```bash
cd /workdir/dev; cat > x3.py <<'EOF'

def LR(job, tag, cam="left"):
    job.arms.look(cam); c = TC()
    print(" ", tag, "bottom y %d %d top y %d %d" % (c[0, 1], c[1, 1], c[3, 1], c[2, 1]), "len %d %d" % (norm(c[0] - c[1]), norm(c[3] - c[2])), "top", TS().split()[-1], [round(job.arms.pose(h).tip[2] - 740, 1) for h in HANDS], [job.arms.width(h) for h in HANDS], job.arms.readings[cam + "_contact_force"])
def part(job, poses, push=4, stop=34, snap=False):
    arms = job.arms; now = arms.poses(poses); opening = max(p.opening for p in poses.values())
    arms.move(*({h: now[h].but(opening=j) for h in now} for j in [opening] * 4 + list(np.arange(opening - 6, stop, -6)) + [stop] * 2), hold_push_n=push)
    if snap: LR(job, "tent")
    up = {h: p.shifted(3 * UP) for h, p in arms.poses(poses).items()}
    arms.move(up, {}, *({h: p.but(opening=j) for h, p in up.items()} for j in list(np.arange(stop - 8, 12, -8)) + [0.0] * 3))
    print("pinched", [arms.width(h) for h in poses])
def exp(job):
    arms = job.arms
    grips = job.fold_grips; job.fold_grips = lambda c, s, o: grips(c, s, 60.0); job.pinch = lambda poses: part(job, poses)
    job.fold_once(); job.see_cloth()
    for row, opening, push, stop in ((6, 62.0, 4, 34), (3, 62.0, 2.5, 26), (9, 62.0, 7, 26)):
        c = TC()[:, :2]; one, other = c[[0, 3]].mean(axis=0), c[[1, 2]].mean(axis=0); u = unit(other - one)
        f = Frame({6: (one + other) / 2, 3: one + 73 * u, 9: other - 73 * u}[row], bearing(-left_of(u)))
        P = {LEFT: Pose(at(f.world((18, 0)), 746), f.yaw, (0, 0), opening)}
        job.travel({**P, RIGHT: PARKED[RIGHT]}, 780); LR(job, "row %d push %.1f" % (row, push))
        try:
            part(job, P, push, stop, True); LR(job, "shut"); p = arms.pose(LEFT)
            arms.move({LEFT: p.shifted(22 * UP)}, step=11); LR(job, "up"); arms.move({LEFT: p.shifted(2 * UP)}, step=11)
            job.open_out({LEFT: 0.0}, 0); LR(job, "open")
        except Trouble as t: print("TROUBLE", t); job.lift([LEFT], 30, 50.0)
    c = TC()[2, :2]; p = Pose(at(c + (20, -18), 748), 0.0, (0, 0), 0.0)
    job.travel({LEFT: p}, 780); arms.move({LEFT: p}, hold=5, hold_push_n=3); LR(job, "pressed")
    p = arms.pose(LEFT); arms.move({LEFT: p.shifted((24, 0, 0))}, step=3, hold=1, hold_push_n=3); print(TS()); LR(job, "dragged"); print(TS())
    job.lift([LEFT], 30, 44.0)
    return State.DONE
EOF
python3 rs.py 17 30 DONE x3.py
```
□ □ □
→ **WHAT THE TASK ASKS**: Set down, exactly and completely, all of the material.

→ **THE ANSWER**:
```bash
cd /workdir/dev; cat > x3.py <<'EOF'

def LR(job, tag, cam="left"):
    job.arms.look(cam); c = TC()
    print(" ", tag, "bottom y %d %d top y %d %d" % (c[0, 1], c[1, 1], c[3, 1], c[2, 1]), "len %d %d" % (norm(c[0] - c[1]), norm(c[3] - c[2])), "top", TS().split()[-1], [round(job.arms.pose(h).tip[2] - 740, 1) for h in HANDS], [job.arms.width(h) for h in HANDS], job.arms.readings[cam + "_contact_force"])
def part(job, poses, push=4, stop=34, snap=False):
    arms = job.arms; now = arms.poses(poses); opening = max(p.opening for p in poses.values())
    arms.move(*({h: now[h].but(opening=j) for h in now} for j in [opening] * 4 + list(np.arange(opening - 6, stop, -6)) + [stop] * 2), hold_push_n=push)
    if snap: LR(job, "tent")
    up = {h: p.shifted(3 * UP) for h, p in arms.poses(poses).items()}
    arms.move(up, {}, *({h: p.but(opening=j) for h, p in up.items()} for j in list(np.arange(stop - 8, 12, -8)) + [0.0] * 3))
    print("pinched", [arms.width(h) for h in poses])
def exp(job):
    arms = job.arms
    grips = job.fold_grips; job.fold_grips = lambda c, s, o: grips(c, s, 60.0); job.pinch = lambda poses: part(job, poses)
    job.fold_once(); job.see_cloth()
    for row, opening, push, stop in ((6, 62.0, 4, 34), (3, 62.0, 2.5, 26), (9, 62.0, 7, 26)):
        c = TC()[:, :2]; one, other = c[[0, 3]].mean(axis=0), c[[1, 2]].mean(axis=0); u = unit(other - one)
        f = Frame({6: (one + other) / 2, 3: one + 73 * u, 9: other - 73 * u}[row], bearing(-left_of(u)))
        P = {LEFT: Pose(at(f.world((18, 0)), 746), f.yaw, (0, 0), opening)}
        job.travel({**P, RIGHT: PARKED[RIGHT]}, 780); LR(job, "row %d push %.1f" % (row, push))
        try:
            part(job, P, push, stop, True); LR(job, "shut"); p = arms.pose(LEFT)
            arms.move({LEFT: p.shifted(22 * UP)}, step=11); LR(job, "up"); arms.move({LEFT: p.shifted(2 * UP)}, step=11)
            job.open_out({LEFT: 0.0}, 0); LR(job, "open")
        except Trouble as t: print("TROUBLE", t); job.lift([LEFT], 30, 50.0)
    c = TC()[2, :2]; p = Pose(at(c + (20, -18), 748), 0.0, (0, 0), 0.0)
    job.travel({LEFT: p}, 780); arms.move({LEFT: p}, hold=5, hold_push_n=3); LR(job, "pressed")
    p = arms.pose(LEFT); arms.move({LEFT: p.shifted((24, 0, 0))}, step=3, hold=1, hold_push_n=3); print(TS()); LR(job, "dragged"); print(TS())
    job.lift([LEFT], 30, 44.0)
    return State.DONE
EOF
python3 rs.py 17 30 DONE x3.py
```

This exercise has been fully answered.